Паром плыл, опережая рассвет.
Шлепал большими колесами по воде, обходил мели и острые, на мгновение показывающиеся из волн камни. Хрюли, недовольные тем, что их разбудили раньше времени и выгнали на холод из теплого хлева, сердито сопели и неохотно перебирали лапами в беговом круге, благодаря которому вращались водяные колеса. Иногда один или другой зверь тяжело вздыхал, почти как человек, уставший от жизни, и тогда на них покрикивала паромщица.
Тэо смог наконец-то заснуть. Он забылся на весь день и часть ночи, до тех пор пока они не пристали к берегу. Иглы Шерон сделали свое дело, прогнали кошмары. Акробат воспользовался подвернувшейся возможностью отдохнуть и грезил на палубе корабля, завернувшись в теплое серо-коричневое шерстяное одеяло, которое добыла для него указывающая на одной из остановок.
Сейчас он сидел не шевелясь, глядя на только-только появившееся, бледное холодное солнце. Лавиани, как обычно, торчала на носу и, судя по ее виду, пребывала в мрачной меланхолии. Шерон все еще спала, накрывшись алым плащом и положив под щеку ладошку. Пружина осторожно накрыл ее своим одеялом, отошел в сторону. Они были единственными пассажирами на борту.
Паромщица, ее звали Скела, совсем еще молодая девушка с двумя коротенькими косичками и треугольным личиком, на котором выделялись большущие светло-серые глаза, стояла у штурвала и отдавала приказы двум помощникам, присматривающим за хрюлями.
Утро выдалось очень холодным и туманным. Поначалу тот полз над удивительно спокойной водой фьорда, скользя над ней, словно конькобежец по льду, затем внезапно встал на дыбы, как дикий конь из просторных степей Лоскутного королевства.
Лоснящиеся хрюли в беговом круге, слушаясь команд, пошли медленнее, скорость упала. Помощник забрался на нос и выпустил в небо ручного альбатроса. Дымчатая птица распахнула огромные крылья и растворилась в молоке. Спустя минуту раздался ее крик справа, и девушка тут же крутанула штурвал в ту сторону.
Теперь они двигались, полагаясь лишь на дрессированную птицу, обходя невидимые в тумане скалы и опасные мели.
Через час проснулась Шерон, вымученно улыбнулась акробату, ежась от утренней свежести. Ее окликнула паромщица:
— Выпейте кипятка, госпожа! — Лицо у нее было задорное и смешливое. Было видно, что девчонка обожает свою работу.

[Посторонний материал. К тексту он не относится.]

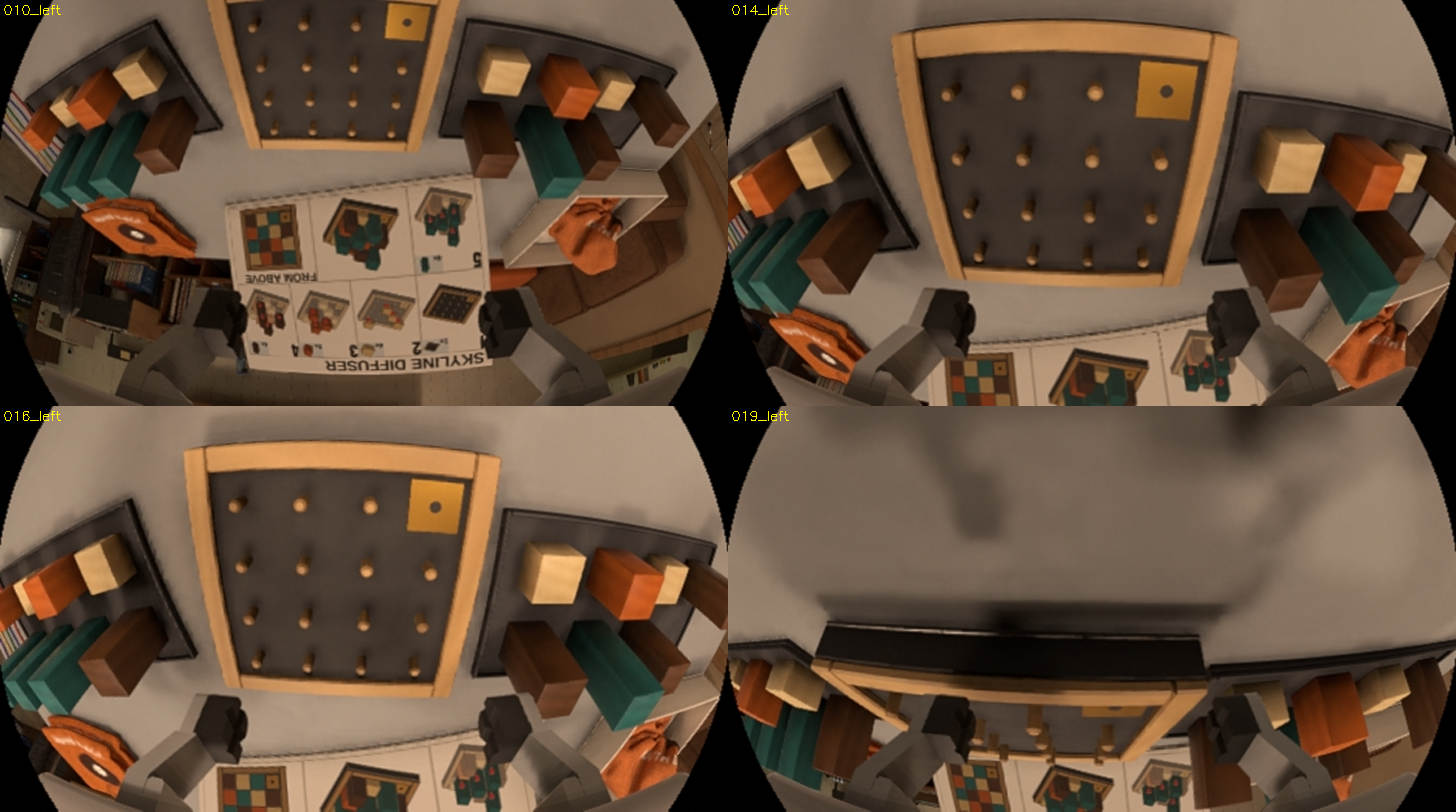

Указывающей налили кружку горячей воды, бросили туда сухой малины, положили немного меда, и, грея о нее руки, та с удовольствием пила быстро остывающий напиток. Тэо также получил свою порцию, а Лавиани отказалась, отрицательно мотнув головой.
Она предпочитала помалкивать и на все расспросы указывающей о шаутте отвечала односложно, а затем и вовсе сказала, что не на допросе и, если ту что-то интересует, пусть пристает к акробату.
Туман начал подниматься и менее чем за полчаса превратился в низкие, капризные облака, грозящие в любой момент прорваться дождем. День сразу же стал серым и унылым, таким же, как и десятки других его осенних братьев.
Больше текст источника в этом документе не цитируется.